Joanne Hanson, MS, CCC-SLP helps us understand why pragmatic language skills are necessary for social skills.
Reading facial expressions, staying on the subject, joining in, developing ideas, and taking turns are as important for communication as articulation and vocabulary.
Children who have not mastered these pragmatic language find the playground to be a sensory nightmare, a social challenge, and a psychologically bewildering experience.
Pragmatic language delays also impact most academic skills.
Build these skills for youngsters age three to twelve with the activities below.
Activities for Working on Social and Pragmatic Language
Free time, blocks, and playground were no fun for Michael. He didn’t know how to join a group. In therapy we “played” some typical playground games with Little People dolls, acting out several scenarios of “Duck Duck Goose.”
First the group began to play. Then new Little People came along wanting to join. We gave them a “script” for entering a game: “Hi, can I play with you?”
Within this structure, Michael had direction and safety. In his next few sessions we added to the dialogue and play scheme.
Soon after that Michael began to enjoy recess games.
Set up a pretend slide and put little dolls on the floor with it.
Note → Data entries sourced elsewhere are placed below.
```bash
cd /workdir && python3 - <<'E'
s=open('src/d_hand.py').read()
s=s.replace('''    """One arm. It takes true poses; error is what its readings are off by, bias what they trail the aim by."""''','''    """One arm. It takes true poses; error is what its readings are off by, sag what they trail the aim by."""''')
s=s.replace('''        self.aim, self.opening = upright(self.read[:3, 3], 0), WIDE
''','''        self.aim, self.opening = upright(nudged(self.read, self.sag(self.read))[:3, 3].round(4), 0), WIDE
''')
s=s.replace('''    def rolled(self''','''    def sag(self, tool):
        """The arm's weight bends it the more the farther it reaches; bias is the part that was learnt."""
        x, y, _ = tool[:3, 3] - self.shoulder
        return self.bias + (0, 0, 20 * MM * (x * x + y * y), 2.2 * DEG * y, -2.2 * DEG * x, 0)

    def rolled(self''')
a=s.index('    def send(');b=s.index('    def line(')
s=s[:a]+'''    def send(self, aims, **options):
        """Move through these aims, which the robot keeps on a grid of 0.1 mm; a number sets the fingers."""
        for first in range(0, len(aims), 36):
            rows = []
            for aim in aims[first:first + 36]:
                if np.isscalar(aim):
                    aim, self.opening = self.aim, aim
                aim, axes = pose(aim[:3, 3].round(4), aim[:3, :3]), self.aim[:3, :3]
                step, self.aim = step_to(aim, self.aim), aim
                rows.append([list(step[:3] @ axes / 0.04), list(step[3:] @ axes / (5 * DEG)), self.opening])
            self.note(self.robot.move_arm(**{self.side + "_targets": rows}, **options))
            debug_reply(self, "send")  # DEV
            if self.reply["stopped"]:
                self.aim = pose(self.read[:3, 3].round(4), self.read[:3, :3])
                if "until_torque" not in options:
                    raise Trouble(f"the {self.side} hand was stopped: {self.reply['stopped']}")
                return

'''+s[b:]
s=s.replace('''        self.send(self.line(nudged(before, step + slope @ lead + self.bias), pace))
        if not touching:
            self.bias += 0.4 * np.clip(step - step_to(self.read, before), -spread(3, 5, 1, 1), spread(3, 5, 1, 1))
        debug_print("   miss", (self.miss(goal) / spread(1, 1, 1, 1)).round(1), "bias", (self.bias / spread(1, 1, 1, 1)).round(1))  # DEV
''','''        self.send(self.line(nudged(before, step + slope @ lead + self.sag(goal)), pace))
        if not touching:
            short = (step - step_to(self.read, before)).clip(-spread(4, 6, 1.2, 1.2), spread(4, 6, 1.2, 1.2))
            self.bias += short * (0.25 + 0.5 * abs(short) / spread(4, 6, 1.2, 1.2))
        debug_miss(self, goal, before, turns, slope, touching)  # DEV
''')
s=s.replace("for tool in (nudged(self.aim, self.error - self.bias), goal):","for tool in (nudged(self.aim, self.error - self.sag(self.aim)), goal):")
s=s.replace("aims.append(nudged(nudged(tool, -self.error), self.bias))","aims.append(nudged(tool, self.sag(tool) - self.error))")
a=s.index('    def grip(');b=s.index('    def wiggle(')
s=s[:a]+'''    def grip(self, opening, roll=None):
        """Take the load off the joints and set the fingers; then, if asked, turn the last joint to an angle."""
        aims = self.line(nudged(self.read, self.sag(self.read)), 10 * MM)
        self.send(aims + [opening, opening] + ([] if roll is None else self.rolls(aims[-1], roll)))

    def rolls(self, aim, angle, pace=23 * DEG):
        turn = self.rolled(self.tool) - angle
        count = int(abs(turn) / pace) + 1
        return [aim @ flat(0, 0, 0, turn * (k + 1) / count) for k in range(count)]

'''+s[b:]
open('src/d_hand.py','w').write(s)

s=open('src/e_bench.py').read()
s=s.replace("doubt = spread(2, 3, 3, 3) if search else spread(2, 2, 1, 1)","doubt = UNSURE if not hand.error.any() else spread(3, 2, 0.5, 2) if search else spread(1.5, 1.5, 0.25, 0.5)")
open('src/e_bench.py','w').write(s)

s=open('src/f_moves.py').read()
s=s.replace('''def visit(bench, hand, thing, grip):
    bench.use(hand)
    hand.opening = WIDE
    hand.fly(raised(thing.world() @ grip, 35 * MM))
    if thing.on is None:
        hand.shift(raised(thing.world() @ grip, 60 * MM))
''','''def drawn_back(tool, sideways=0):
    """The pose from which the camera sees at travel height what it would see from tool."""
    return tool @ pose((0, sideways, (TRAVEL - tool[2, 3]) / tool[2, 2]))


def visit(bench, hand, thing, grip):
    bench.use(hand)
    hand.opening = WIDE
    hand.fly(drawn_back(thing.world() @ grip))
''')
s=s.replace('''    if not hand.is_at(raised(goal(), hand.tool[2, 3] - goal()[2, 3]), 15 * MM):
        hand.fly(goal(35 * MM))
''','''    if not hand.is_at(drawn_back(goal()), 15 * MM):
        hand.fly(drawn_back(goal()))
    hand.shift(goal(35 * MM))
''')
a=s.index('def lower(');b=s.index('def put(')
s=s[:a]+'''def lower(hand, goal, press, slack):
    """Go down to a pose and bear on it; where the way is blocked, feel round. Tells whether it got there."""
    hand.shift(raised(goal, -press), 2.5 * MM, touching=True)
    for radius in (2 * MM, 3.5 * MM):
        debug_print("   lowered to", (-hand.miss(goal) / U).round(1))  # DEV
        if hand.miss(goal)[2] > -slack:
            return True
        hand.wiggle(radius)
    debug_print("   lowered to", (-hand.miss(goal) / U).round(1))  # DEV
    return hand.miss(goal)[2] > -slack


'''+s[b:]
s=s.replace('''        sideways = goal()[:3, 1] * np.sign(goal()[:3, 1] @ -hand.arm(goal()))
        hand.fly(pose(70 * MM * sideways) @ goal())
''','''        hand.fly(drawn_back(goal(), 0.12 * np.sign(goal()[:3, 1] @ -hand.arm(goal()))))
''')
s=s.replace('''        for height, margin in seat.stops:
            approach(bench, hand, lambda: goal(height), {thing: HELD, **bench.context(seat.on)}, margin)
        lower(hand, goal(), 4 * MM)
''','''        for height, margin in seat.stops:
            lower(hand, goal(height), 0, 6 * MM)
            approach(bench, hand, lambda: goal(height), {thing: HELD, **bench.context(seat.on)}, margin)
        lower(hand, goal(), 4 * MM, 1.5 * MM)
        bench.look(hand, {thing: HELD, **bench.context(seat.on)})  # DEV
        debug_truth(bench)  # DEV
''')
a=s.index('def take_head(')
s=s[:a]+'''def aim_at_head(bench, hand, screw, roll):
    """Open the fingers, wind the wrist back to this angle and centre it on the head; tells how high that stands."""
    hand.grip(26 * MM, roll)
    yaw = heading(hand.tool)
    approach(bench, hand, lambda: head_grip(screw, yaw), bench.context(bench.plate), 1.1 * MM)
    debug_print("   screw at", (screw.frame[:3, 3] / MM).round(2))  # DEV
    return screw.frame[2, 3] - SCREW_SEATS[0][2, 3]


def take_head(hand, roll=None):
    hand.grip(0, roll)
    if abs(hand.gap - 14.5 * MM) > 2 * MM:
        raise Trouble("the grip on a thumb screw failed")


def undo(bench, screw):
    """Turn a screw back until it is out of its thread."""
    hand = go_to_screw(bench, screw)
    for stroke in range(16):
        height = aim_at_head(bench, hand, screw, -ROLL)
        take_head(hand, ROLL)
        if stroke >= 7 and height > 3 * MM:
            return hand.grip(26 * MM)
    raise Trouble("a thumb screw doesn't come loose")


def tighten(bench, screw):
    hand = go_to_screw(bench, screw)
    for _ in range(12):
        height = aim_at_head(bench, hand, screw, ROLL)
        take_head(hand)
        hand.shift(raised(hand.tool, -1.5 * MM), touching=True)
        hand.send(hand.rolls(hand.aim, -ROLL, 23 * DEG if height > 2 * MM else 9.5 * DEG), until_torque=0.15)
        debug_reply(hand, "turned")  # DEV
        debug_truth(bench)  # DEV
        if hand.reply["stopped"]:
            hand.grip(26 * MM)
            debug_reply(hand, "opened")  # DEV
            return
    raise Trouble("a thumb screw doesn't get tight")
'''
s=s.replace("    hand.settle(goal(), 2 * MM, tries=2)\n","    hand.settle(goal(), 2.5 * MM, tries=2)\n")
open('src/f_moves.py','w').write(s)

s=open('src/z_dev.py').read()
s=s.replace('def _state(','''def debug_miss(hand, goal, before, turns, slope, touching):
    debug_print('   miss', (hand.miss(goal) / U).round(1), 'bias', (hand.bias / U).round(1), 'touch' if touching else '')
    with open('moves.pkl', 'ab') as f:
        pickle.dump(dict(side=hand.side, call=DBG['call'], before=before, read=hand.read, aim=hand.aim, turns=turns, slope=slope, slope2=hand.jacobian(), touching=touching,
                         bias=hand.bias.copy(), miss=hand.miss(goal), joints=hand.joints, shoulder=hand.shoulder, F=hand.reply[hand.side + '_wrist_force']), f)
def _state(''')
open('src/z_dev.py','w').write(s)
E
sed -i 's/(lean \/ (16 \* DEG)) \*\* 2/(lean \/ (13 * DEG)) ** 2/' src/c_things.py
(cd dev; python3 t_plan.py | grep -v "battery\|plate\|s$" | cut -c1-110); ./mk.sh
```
Encourage the child to speak for the dolls, to use appropriate words and ask questions. Then have the dolls argue about who goes first down the slide, finally deciding with “eeny meeny miney mo”. Do the same thing for the water fountain and pencil sharpener.
At the block center, Scott just pulls blocks off the shelf and lines them up. He needs to learn to picture an idea in his mind, then act on it.
Near the blocks put up pictures of airports, bridges, skyscrapers or other structures. Then before block time, talk to Scott about what he is going to make and how it will look.
Eventually, you want him to have an idea and be able to enter a group of children, explain his idea and execute it with the group.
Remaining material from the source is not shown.